Inclusion Criteria: * Diagnosis of NMOSD according to the 2015 International Panel for NMO Diagnosis (IPND) consensus criteria. * Seropositivity for AQP4 immunoglobulin G (AQP4-IgG) confirmed by a cell-based assay (either live or fixed) that meets the threshold for positivity set by the local testing laboratory. * Age ≥18 years at the time of consent. * Ability and willingness to provide informed consent and comply with all study procedures, including scheduled visits, laboratory tests, and assessments. * Eligible to receive any of the study drugs based on clinical judgment Exclusion Criteria: * Known active hepatitis B virus (HBV) infection, defined as a positive hepatitis B surface antigen or detectable HBV DNA by PCR. * Known active hepatitis C virus (HCV) infection, defined as detectable HCV RNA by PCR. * Known active or latent tuberculosis, evidenced by a positive interferon-gamma release assay (IGRA) unless fully treated per local guidelines before enrollment. * Known or suspected immunodeficiency disorders, including but not limited to HIV infection with CD4 count \<200 cells/mm³ or any condition requiring chronic immunosuppressive therapy outside the scope of the study drugs. * Pregnancy or breastfeeding, or intention to conceive during the study period. Pregnancy is excluded due to insufficient safety data for the investigational treatments in this population.
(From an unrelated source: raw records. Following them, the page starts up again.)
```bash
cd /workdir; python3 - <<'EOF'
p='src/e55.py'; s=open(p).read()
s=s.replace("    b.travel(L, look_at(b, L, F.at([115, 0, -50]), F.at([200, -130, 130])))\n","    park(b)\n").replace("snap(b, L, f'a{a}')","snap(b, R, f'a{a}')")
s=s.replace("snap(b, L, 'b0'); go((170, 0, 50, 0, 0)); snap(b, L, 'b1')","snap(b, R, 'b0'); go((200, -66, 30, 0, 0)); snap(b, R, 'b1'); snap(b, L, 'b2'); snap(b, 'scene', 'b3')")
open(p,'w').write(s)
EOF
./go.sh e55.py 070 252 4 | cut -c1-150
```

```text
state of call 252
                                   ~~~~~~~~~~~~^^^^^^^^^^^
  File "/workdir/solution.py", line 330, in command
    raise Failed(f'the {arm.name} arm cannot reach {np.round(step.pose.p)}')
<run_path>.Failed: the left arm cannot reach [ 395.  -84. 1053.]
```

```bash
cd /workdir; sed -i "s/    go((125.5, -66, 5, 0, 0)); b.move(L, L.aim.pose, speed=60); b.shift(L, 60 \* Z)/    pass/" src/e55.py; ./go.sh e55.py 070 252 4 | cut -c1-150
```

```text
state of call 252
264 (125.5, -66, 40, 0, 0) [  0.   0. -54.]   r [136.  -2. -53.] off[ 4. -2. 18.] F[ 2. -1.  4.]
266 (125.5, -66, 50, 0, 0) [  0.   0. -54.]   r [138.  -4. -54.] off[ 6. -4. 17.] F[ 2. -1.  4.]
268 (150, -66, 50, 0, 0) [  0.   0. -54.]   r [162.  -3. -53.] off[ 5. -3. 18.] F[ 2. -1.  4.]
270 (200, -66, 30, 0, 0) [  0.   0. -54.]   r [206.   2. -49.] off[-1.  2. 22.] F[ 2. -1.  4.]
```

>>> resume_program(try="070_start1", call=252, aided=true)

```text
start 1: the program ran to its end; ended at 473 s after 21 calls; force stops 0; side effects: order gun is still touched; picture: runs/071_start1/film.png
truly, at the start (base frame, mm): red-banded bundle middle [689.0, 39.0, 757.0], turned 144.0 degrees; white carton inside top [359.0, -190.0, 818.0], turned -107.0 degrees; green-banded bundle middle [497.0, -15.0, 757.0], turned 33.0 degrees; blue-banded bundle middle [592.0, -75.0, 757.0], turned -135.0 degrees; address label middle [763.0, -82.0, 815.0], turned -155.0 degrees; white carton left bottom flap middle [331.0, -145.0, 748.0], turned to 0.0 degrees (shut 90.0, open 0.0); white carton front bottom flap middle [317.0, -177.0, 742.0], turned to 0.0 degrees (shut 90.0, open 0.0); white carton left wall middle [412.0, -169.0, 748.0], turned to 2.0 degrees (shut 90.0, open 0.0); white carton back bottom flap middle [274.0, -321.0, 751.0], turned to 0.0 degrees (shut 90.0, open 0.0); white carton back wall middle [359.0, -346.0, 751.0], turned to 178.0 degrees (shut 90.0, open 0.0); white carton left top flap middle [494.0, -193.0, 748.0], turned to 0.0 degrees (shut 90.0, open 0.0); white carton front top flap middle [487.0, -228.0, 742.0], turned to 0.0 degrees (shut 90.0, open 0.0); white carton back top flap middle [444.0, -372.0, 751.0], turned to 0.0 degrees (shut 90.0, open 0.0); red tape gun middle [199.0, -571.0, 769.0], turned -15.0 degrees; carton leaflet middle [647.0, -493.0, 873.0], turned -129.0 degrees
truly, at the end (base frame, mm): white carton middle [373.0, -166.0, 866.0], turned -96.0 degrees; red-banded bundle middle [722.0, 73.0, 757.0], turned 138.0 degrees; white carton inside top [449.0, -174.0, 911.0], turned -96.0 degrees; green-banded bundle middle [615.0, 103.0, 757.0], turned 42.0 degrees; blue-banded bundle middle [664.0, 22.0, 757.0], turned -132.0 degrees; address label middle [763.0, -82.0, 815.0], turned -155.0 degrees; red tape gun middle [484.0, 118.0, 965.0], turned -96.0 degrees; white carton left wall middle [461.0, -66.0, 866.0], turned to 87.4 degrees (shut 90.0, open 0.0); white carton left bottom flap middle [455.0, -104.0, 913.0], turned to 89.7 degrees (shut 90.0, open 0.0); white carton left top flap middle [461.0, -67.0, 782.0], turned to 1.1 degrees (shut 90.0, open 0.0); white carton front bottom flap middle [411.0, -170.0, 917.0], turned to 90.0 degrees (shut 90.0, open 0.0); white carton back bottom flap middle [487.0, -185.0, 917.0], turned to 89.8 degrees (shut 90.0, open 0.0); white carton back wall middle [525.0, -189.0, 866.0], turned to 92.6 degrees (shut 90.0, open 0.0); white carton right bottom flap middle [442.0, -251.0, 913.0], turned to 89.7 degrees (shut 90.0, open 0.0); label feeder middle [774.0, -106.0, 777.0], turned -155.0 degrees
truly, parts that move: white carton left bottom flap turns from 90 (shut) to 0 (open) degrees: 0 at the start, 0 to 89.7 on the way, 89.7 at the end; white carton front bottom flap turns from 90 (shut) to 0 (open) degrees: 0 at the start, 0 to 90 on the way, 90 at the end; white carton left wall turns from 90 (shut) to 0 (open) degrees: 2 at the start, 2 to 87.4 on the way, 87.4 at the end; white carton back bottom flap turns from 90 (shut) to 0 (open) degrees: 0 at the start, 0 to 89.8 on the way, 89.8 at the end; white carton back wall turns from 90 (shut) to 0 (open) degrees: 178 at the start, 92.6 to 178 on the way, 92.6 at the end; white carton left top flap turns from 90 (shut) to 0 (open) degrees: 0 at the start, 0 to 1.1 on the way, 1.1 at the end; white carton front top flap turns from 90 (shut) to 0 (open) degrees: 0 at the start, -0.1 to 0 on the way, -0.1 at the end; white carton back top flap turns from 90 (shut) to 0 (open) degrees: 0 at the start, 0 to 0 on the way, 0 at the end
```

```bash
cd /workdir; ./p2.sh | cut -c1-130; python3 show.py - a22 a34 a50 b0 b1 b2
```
Women of childbearing potential must agree to use effective contraception throughout the study and for a defined period following the last dose of study drug, per product labeling or institutional guidance. * Any medical, psychiatric, or neurological condition that, in the investigator's opinion, may interfere with study participation, pose additional risk to the participant, or confound interpretation of study results. * Inability or unwillingness to comply with the requirements of the protocol, including scheduled visits, evaluations, or procedures, based on investigator assessment. * Known hypersensitivity or severe allergic reaction to any component of the study drugs or pre-medications required for infusion.

Outcomes

Primary Outcomes

Time to adjudicated safety or tolerability failure

Includes adverse events, tolerability, patient preference, or logistical barriers.

Time frame: From date of randomization until the date of first adjudicated safety or tolerability failure or adjudicated relapse, whichever comes first, assessed up to 48 months

Time to adjudicated relapse

As determined by the blinded Relapse Adjudication Committee using pre-specified clinical and imaging criteria

Time frame: From date of randomization until the date of adjudicated relapse or first treatment discontinuation, whichever comes first, assessed up to 48 months

Secondary Outcomes

Expanded Disability Status Scale (EDSS)

Quantifies the severity of disability in patients with neuroinflammatory disorders such as NMOSD. The scale ranges from 0 to 10 in half-point increments, where 0 indicates normal neurological function and 10 represents death due to neurological causes. Higher scores reflect greater disability.